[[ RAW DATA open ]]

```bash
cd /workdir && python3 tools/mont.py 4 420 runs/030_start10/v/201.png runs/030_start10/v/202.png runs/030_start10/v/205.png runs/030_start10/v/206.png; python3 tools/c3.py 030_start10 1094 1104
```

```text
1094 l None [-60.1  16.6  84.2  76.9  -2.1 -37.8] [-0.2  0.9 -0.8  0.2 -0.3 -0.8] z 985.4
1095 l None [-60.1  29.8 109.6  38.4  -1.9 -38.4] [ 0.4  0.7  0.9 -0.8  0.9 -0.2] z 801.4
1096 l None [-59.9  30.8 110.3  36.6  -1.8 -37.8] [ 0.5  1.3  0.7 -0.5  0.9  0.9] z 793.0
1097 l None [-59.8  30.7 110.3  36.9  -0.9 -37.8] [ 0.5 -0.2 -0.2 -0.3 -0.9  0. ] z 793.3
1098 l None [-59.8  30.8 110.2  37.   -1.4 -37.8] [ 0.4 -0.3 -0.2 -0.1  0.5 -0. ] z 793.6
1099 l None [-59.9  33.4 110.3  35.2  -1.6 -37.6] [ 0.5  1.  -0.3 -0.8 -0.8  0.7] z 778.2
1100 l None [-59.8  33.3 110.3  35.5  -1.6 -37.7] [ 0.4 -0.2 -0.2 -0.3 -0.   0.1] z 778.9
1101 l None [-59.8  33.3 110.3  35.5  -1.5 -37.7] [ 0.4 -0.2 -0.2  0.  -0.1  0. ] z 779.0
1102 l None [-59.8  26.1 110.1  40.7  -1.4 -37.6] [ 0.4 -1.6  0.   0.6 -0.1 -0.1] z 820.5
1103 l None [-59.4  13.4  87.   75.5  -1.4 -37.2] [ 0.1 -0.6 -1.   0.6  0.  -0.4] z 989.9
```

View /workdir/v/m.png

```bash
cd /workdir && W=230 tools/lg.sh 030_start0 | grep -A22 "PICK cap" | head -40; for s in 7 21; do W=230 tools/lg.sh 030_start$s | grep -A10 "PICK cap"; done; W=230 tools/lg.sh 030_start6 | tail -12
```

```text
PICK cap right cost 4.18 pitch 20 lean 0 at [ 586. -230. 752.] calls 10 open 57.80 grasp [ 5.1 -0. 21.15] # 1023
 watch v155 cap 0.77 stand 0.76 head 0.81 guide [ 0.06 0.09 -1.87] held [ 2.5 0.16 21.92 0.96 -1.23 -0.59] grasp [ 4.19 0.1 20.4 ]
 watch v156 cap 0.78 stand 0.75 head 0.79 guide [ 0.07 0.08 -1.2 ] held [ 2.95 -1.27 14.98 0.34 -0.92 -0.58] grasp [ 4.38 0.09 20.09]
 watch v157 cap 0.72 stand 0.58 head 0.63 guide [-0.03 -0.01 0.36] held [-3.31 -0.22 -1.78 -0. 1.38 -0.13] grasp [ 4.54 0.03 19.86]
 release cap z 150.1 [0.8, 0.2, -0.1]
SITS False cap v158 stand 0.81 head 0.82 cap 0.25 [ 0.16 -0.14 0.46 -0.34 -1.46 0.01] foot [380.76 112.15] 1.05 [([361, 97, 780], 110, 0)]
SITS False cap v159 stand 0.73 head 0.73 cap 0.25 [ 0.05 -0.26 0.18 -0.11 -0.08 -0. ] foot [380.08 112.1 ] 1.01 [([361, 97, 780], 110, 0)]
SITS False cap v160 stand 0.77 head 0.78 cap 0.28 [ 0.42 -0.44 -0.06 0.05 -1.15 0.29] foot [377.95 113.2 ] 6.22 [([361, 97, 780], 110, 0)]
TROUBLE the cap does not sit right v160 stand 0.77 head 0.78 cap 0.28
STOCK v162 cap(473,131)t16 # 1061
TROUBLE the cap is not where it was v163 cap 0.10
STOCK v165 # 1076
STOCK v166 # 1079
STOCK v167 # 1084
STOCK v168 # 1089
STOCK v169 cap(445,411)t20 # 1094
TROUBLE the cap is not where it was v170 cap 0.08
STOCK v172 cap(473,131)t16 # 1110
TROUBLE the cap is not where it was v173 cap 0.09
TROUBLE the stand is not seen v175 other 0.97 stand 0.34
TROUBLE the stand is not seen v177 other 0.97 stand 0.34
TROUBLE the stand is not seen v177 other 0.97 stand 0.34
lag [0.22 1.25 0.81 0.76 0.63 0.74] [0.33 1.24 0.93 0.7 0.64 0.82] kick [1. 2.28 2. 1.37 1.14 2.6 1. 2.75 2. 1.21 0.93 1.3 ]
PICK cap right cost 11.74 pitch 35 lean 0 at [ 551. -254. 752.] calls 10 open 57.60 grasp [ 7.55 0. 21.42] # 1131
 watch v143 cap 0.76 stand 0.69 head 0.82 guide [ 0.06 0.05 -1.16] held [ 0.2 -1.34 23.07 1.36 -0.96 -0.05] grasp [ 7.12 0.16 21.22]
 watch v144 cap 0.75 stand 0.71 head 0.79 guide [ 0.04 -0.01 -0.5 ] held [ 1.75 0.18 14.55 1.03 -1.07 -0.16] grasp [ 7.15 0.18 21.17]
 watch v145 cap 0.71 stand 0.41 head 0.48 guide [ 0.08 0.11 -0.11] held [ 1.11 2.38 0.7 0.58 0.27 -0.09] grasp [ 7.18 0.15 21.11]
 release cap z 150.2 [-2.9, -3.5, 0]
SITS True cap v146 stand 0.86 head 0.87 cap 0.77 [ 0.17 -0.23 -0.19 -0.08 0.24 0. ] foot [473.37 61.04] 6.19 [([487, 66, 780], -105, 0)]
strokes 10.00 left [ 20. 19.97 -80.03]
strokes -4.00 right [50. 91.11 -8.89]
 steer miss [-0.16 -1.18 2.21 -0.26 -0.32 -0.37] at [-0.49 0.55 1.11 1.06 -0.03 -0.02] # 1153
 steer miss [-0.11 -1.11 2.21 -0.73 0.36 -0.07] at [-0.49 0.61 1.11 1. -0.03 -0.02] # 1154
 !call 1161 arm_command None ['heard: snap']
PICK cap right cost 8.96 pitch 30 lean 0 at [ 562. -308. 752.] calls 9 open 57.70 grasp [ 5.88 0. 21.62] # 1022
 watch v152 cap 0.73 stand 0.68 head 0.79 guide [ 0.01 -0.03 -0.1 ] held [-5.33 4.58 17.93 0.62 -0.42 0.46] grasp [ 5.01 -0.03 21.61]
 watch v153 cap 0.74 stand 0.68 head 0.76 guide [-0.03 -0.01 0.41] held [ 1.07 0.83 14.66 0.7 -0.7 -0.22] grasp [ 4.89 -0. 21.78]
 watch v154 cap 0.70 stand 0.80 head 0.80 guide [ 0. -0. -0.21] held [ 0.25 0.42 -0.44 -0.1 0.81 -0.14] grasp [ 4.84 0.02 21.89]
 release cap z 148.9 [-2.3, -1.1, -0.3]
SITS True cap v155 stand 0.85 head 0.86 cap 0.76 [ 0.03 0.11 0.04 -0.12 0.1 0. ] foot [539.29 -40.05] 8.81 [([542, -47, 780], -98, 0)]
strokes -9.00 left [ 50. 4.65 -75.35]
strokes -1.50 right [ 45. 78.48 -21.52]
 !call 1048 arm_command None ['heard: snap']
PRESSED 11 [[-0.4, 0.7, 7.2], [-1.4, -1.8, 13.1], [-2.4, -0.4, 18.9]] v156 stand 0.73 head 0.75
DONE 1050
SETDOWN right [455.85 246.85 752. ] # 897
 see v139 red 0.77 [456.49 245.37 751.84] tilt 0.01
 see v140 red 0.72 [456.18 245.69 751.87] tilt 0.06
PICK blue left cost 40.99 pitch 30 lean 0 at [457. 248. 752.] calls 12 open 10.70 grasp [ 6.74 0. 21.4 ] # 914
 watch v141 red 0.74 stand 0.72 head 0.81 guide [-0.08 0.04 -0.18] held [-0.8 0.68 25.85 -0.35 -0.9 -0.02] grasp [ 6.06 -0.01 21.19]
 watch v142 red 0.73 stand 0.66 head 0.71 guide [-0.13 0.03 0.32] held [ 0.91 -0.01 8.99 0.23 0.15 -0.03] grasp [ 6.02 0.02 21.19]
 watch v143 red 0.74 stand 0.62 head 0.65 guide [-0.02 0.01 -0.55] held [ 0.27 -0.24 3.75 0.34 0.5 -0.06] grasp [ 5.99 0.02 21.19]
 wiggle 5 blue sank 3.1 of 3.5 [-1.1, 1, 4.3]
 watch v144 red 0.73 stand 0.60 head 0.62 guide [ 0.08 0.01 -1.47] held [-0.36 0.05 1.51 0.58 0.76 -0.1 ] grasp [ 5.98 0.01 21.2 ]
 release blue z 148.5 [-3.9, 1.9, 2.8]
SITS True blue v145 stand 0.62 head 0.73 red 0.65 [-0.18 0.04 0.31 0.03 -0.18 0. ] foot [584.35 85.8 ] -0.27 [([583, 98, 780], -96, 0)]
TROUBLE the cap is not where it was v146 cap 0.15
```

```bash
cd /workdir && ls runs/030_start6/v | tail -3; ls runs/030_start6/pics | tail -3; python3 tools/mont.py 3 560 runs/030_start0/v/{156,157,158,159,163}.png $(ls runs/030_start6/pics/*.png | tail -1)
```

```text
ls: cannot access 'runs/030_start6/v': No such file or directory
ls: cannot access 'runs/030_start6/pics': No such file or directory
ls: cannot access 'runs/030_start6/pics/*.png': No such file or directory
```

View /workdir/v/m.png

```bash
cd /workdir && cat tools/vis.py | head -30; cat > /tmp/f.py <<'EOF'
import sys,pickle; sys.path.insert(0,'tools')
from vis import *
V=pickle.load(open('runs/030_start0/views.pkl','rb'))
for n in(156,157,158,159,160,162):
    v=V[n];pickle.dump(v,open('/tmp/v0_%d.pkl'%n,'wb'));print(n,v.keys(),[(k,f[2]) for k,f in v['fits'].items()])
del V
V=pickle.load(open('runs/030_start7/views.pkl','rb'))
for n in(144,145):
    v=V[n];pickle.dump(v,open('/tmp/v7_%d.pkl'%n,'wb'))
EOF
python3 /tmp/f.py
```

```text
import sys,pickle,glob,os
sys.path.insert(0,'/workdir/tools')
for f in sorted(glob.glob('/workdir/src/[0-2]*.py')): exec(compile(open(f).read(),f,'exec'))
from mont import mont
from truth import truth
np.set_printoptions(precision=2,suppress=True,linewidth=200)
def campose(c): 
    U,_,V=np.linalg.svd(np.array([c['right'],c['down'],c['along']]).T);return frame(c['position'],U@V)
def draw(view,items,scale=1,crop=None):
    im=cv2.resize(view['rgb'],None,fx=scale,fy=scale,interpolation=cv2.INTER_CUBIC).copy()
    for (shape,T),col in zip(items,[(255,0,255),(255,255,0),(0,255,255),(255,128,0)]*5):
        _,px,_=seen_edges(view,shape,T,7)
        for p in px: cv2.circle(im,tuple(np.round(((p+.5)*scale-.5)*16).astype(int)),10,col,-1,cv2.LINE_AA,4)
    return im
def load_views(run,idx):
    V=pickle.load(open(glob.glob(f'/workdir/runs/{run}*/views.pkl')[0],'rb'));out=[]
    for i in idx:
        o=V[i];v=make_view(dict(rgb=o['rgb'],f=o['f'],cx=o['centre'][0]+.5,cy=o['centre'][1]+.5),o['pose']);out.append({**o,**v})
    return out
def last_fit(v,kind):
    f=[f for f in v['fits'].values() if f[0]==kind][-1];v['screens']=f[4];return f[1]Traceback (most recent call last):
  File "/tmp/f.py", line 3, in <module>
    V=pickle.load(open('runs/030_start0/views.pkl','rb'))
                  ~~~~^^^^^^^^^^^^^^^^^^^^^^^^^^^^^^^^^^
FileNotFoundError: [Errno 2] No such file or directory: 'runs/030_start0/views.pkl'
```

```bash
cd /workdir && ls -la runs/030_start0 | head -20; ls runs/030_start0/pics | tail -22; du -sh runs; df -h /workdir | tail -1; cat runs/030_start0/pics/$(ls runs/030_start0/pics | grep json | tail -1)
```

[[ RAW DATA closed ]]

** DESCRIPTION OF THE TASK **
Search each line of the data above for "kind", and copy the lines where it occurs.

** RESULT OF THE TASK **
def last_fit(v,kind):
    f=[f for f in v['fits'].values() if f[0]==kind][-1];v['screens']=f[4];return f[1]Traceback (most recent call last):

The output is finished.